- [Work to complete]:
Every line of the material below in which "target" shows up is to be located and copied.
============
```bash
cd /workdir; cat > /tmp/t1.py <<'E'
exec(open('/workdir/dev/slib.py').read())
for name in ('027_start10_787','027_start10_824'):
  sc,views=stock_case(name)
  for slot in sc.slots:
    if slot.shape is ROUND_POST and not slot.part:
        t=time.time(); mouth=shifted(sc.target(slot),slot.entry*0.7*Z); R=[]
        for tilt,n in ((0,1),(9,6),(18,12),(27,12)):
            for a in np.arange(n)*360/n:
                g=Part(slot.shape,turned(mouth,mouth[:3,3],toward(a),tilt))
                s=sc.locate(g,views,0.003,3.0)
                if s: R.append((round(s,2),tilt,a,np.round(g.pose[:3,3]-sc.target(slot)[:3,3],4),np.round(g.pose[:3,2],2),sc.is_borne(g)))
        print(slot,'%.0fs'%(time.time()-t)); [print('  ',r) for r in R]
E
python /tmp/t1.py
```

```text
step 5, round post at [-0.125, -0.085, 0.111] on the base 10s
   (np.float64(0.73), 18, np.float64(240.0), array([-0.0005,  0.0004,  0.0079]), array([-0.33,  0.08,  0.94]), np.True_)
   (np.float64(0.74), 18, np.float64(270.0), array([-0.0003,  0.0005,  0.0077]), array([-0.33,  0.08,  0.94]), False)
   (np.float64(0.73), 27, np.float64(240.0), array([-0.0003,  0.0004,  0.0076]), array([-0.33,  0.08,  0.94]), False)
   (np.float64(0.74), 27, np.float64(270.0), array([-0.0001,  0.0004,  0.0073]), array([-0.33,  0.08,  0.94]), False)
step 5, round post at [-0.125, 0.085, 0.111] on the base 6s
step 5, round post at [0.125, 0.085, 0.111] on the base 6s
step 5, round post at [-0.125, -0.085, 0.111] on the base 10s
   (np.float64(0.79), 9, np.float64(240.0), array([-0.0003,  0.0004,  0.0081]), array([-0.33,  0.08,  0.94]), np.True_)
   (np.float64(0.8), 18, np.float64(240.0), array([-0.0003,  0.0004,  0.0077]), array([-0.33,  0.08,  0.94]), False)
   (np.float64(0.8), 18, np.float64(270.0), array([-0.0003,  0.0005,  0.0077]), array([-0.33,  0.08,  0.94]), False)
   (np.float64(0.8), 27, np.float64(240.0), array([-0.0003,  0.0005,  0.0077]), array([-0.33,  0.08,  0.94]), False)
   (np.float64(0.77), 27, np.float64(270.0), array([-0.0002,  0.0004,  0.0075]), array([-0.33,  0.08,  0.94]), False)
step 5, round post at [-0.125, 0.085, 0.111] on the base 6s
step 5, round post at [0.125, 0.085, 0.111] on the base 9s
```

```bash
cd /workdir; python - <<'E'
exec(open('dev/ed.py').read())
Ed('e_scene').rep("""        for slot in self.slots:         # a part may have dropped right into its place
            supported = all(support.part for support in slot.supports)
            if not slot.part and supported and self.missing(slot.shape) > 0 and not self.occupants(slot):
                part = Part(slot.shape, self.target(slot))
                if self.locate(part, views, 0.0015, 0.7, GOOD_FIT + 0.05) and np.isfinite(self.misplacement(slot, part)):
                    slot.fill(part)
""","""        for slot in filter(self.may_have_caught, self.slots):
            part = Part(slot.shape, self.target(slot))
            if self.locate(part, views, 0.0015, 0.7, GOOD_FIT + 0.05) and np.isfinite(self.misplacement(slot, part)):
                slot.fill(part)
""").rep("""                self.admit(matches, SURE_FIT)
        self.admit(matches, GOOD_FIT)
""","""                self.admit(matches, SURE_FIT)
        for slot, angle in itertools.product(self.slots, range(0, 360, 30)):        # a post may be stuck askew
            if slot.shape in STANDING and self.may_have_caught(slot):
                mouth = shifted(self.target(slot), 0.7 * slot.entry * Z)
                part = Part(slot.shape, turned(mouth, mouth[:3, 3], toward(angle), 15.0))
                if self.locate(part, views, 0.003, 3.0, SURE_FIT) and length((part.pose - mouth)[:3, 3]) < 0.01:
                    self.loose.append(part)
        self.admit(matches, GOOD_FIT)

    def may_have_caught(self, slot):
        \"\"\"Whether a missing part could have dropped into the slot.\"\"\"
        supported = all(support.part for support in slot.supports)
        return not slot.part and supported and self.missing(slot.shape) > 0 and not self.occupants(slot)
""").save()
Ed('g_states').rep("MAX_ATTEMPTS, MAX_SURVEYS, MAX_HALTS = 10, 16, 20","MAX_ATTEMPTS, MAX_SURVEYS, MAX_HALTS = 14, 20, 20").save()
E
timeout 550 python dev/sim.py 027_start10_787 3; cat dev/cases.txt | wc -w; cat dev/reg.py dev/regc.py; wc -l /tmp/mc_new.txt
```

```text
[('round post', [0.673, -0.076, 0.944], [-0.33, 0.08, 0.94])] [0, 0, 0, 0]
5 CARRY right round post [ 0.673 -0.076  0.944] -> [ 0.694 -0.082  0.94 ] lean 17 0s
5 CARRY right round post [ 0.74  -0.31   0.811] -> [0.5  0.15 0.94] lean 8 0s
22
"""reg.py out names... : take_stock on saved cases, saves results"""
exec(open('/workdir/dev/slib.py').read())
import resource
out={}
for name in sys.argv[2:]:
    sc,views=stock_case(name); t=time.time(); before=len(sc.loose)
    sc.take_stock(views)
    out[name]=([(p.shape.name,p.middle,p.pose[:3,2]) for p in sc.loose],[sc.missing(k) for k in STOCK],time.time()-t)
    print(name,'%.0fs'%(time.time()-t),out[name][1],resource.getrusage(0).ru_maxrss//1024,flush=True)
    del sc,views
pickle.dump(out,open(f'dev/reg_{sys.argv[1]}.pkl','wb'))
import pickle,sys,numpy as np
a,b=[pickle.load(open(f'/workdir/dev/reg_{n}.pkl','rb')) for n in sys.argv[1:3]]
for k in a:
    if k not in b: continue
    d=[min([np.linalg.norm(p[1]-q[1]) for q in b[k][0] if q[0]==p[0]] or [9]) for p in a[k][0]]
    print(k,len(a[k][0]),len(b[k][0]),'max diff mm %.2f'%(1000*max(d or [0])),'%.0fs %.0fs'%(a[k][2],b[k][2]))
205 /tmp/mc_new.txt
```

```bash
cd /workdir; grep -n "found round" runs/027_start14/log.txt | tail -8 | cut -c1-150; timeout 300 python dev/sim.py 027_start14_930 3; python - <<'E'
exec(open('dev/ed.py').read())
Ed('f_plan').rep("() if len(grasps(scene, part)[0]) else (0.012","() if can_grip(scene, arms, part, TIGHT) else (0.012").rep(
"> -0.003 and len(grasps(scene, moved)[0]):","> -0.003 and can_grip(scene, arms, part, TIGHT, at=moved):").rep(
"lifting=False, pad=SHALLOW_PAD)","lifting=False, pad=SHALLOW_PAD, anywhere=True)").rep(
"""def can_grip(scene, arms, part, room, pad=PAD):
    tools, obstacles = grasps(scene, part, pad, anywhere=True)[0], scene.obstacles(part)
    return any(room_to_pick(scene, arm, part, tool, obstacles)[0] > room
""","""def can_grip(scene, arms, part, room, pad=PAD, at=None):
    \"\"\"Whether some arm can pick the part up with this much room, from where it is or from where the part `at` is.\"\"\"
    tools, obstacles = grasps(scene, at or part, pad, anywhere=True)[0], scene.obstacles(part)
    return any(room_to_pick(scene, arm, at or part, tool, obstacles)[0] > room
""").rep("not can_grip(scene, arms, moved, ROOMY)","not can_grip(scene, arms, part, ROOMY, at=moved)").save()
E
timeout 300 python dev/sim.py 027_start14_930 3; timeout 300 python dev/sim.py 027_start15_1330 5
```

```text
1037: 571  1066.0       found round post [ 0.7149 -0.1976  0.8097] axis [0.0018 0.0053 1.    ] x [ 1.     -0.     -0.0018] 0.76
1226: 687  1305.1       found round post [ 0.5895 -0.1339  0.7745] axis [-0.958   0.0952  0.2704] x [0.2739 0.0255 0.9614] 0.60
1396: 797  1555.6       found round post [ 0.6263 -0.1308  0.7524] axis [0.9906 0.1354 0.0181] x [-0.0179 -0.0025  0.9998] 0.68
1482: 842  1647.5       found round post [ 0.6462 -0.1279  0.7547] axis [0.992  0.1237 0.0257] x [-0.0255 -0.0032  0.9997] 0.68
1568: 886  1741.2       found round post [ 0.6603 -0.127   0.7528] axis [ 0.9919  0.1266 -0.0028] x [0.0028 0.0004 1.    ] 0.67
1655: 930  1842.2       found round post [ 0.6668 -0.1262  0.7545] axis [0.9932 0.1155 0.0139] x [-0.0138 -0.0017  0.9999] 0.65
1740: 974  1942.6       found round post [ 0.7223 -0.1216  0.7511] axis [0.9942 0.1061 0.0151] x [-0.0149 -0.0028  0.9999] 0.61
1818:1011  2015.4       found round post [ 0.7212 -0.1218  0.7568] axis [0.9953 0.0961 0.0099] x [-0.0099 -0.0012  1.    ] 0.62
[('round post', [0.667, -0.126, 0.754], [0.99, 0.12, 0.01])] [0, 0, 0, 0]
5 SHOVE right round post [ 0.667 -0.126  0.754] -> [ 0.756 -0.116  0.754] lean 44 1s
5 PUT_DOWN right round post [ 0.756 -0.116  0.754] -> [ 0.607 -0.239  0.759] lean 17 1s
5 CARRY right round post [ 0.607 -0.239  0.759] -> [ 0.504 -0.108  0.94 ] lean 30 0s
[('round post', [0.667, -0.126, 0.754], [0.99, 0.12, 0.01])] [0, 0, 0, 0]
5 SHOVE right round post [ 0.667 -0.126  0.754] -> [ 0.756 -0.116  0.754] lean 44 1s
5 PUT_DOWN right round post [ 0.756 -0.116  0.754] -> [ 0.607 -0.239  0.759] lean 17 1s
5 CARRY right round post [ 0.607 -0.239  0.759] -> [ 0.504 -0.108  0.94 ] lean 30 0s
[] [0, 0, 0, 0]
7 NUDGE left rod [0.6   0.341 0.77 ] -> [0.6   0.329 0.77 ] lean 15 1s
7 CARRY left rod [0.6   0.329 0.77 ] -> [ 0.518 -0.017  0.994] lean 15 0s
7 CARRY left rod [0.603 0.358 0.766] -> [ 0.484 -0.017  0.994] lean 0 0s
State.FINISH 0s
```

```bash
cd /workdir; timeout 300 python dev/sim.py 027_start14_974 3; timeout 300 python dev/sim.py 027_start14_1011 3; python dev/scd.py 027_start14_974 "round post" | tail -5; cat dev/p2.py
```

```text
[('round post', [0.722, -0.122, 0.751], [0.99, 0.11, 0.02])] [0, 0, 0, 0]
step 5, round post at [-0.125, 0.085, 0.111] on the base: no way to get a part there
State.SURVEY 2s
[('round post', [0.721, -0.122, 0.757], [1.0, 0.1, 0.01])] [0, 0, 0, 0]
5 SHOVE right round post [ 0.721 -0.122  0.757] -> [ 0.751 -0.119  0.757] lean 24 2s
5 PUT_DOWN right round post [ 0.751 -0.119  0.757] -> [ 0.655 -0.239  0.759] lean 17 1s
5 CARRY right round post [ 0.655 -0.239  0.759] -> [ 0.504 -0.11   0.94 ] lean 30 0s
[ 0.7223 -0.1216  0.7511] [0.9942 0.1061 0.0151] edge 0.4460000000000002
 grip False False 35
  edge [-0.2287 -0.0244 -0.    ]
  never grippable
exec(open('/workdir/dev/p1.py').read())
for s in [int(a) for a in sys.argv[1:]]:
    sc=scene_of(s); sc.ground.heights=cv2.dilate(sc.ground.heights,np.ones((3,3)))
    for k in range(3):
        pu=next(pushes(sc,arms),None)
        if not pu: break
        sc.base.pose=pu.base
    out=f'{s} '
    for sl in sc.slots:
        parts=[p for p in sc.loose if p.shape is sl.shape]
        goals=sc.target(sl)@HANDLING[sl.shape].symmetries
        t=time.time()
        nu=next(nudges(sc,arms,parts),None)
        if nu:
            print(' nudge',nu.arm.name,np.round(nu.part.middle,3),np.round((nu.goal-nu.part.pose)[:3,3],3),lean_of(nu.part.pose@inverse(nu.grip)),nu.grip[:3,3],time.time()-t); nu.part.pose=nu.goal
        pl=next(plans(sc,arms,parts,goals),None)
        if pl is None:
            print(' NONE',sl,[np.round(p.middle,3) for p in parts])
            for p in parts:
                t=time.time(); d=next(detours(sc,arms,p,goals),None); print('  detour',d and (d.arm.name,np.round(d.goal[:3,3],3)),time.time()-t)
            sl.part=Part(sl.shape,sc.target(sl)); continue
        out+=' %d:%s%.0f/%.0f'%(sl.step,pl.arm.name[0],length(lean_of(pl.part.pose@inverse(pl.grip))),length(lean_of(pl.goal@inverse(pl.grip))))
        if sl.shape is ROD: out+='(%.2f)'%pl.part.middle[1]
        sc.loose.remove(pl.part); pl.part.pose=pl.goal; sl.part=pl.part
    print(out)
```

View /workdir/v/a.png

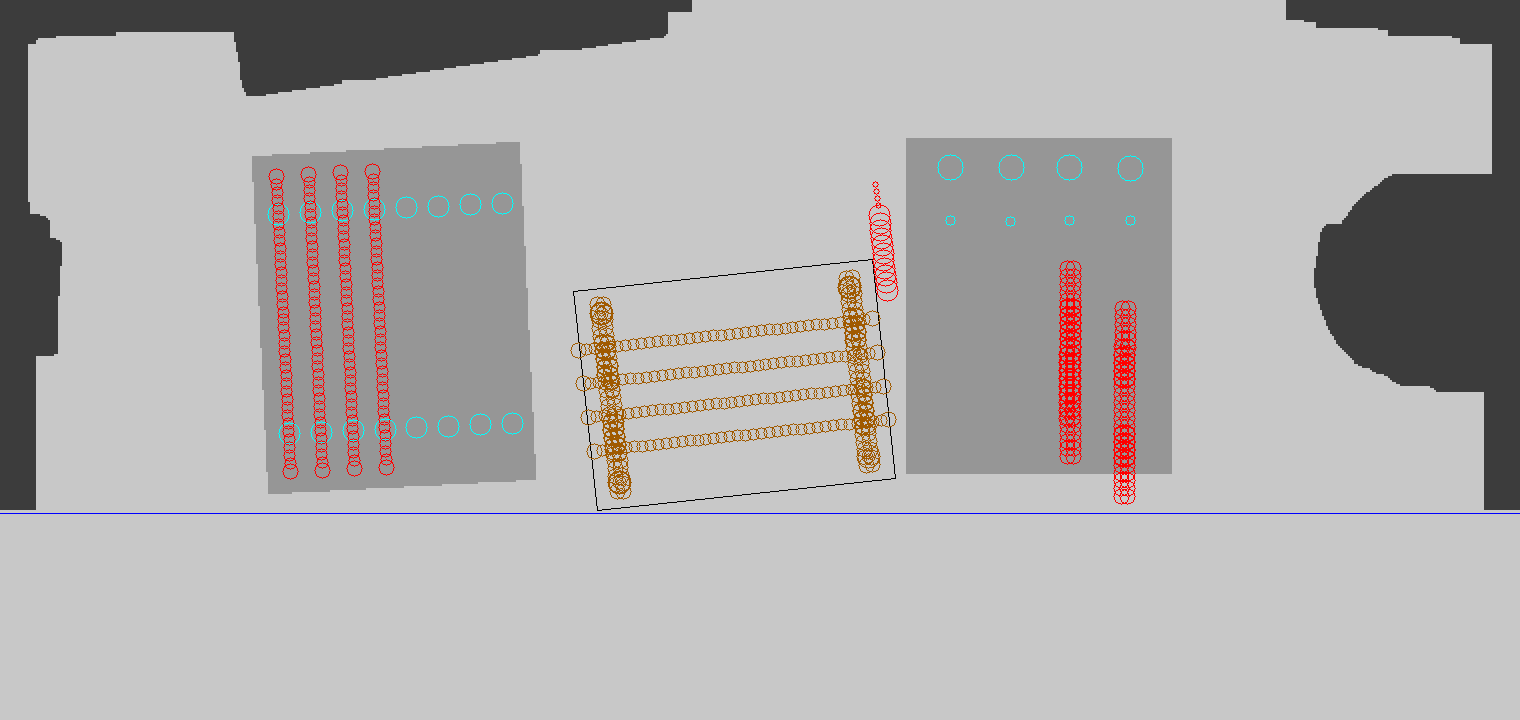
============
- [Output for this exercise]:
        t=time.time(); mouth=shifted(sc.target(slot),slot.entry*0.7*Z); R=[]
                if s: R.append((round(s,2),tilt,a,np.round(g.pose[:3,3]-sc.target(slot)[:3,3],4),np.round(g.pose[:3,2],2),sc.is_borne(g)))
                part = Part(slot.shape, self.target(slot))
            part = Part(slot.shape, self.target(slot))
                mouth = shifted(self.target(slot), 0.7 * slot.entry * Z)
        goals=sc.target(sl)@HANDLING[sl.shape].symmetries
            sl.part=Part(sl.shape,sc.target(sl)); continue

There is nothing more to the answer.